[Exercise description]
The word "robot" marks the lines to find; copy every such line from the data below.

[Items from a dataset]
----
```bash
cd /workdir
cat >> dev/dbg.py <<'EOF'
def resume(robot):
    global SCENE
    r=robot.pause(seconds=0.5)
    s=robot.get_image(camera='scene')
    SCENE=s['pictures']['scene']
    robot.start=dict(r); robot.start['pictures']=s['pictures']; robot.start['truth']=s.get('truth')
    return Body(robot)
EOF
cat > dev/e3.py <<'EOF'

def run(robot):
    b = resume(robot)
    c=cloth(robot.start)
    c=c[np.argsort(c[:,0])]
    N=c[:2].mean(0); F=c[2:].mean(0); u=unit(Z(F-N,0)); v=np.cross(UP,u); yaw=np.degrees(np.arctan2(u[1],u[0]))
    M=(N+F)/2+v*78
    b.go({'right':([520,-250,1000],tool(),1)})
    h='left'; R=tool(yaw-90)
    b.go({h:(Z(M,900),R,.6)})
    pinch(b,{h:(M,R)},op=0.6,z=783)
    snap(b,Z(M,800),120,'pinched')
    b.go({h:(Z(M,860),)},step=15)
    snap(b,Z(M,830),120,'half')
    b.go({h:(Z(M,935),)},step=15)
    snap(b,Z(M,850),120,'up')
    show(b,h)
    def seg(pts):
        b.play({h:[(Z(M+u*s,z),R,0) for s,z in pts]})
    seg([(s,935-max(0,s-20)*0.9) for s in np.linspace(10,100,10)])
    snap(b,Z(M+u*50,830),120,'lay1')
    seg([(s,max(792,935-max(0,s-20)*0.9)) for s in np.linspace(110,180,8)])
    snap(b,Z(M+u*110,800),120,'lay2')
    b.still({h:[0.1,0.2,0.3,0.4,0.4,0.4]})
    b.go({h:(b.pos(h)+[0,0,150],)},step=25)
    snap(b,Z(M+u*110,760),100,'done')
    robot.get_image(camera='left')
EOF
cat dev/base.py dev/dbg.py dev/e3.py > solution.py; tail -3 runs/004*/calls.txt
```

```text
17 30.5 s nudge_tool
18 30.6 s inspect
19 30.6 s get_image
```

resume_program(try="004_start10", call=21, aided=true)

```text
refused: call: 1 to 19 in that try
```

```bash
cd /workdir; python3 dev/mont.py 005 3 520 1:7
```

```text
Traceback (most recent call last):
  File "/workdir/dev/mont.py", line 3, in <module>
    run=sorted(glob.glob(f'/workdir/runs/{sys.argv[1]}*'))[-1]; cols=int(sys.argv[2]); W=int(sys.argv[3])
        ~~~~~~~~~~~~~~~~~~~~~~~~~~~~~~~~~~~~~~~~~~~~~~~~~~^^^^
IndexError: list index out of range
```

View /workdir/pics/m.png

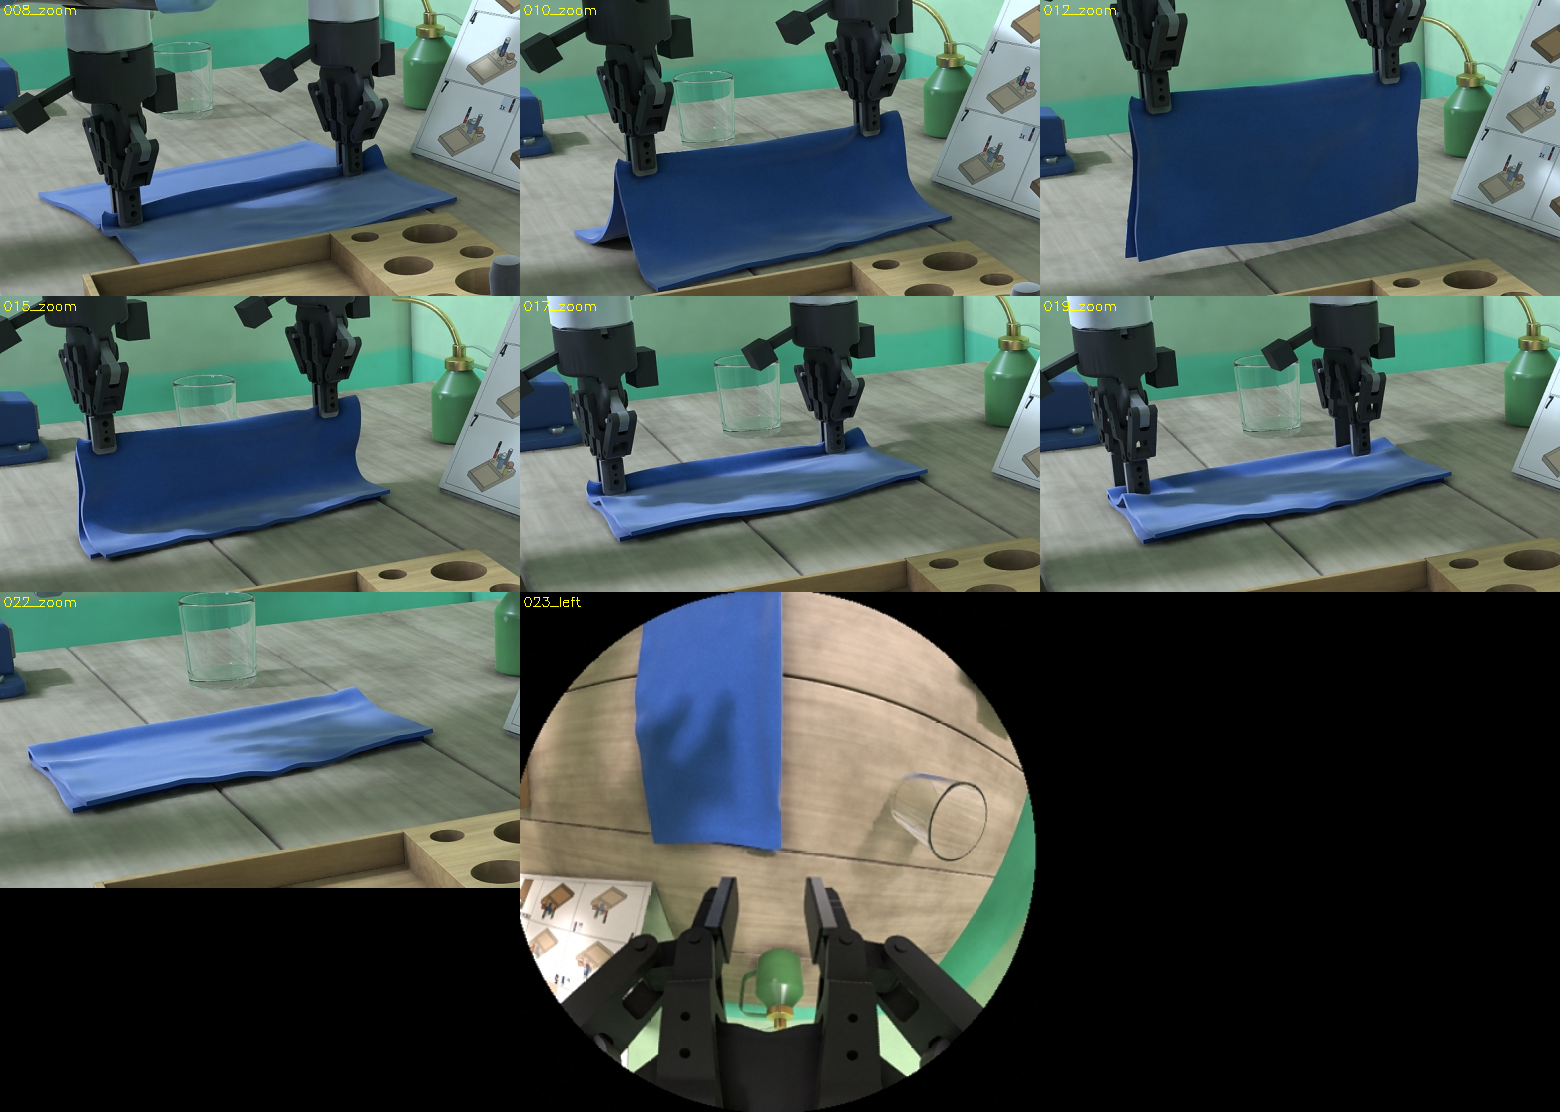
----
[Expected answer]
def resume(robot):
    r=robot.pause(seconds=0.5)
    s=robot.get_image(camera='scene')
    robot.start=dict(r); robot.start['pictures']=s['pictures']; robot.start['truth']=s.get('truth')
    return Body(robot)
def run(robot):
    b = resume(robot)
    c=cloth(robot.start)
    robot.get_image(camera='left')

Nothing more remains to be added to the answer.